Mais c'est surtout après 1945 - la victoire des Alliés créant des conditions politiques uniques - que cette action se déploiera vraiment. Il se trouve que l’OSM n'a plus de président, démissionnaire, entre 1946 et 1956 : ceci accroît davantage encore le pouvoir de l'Agence juive, dont on peut dire que l'apogée de son action trouvera sa conclusion en 1947. Les Soviétiques comme les Français s'alignent sur la position affirmée des Etats-Unis, au sujet desquels il n'est pas inutile de rappeler l'importance de sa communauté hébraïque, et décident de soutenir la création d'Israël. On le sait, en 1948, FONU décide la création d'Israël. Il faut noter qu'à l'expiration du mandat britannique,
le plan de partage de la Palestine de 1947 prévoyait de manière formelle que Jérusalem devînt un Corpus Separatum sous contrôle international. Cette disposition pleine de sagesse devait ainsi garantir à tous les cultes le libre accès aux lieux saints : pour les chrétiens notamment, l'Eglise du Saint-Sépulcre est sacrée, rappelons-le, et nombre de nos croisés des temps jadis ont donné leur vie pour elle. Hélas, les juifs ne l'entendirent pas de cette oreille : en 1949, Jérusalem-Ouest est unilatéralement proclamée capitale d'Israël. En 1967, au cours de la guerre des Six Jours, Tsahal conquiert Jérusalem-Est : Israël s'adjuge la ville, qu'elle proclame sa capitale « éternelle et indivisible ». En 1980, une loi dite fondamentale - c'est-à-dire une disposition institutionnelle ne pouvant être remise en cause ensuite, même si la majorité politique change - est votée par la Knesset. Israël promulgue la fameuse « Loi de Jérusalem », qui institue que les juifs possèdent la ville pour toujours.

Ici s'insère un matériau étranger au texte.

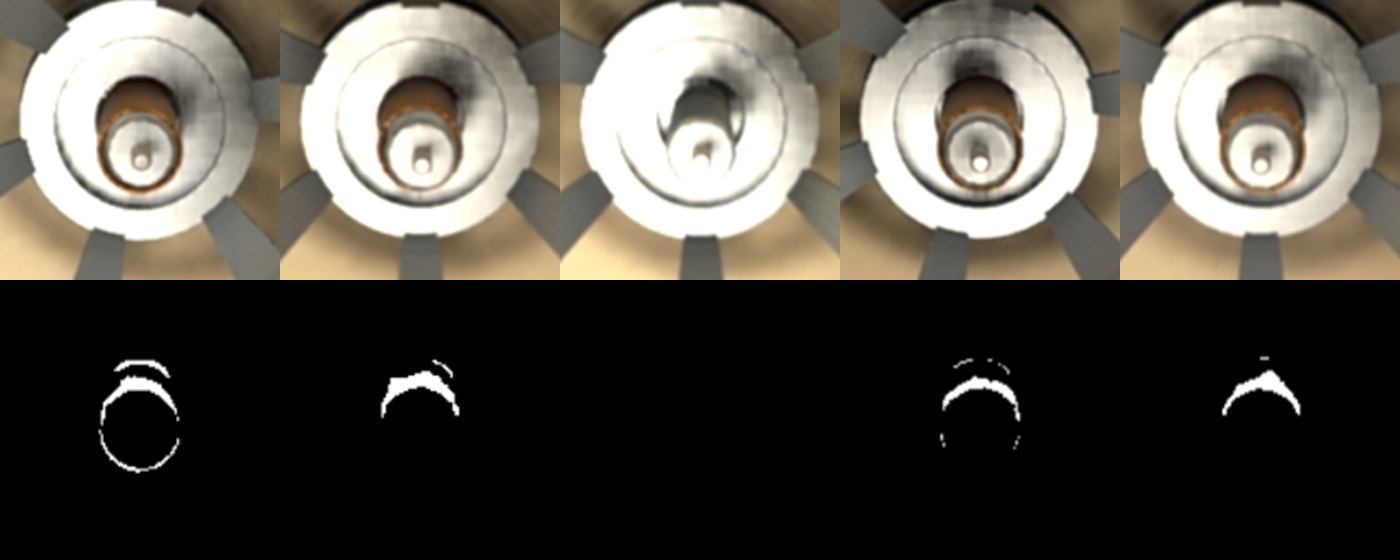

Résumons-nous : le Brexit semble parfois un événement secondaire, dont on distingue mal les répercussions possibles ; maintenant que le choc est passé, on en minimise les conséquences : grave erreur ! Le Brexit contrevient à une doxa qui est la colonne vertébrale du système occidental érigé après la guerre. Les conséquences d'une Grande-Bretagne qui deviendrait prospère sans le dieu Euro pourraient lézarder la passivité des Européens - un vrai danger pour les anonymes possédants qui prêtent de la monnaie de singe pour prospérer, et se défient comme de la peste d'une banque centrale indépendante créant sa propre monnaie, selon les besoins de son peuple.